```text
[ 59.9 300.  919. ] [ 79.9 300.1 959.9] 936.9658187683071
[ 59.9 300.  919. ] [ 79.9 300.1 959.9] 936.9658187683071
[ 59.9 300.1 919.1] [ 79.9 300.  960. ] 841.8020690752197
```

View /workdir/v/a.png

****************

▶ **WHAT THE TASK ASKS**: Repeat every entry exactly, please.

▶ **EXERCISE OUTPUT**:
```text
[ 59.9 300.  919. ] [ 79.9 300.1 959.9] 936.9658187683071
[ 59.9 300.  919. ] [ 79.9 300.1 959.9] 936.9658187683071
[ 59.9 300.1 919.1] [ 79.9 300.  960. ] 841.8020690752197
```

View /workdir/v/a.png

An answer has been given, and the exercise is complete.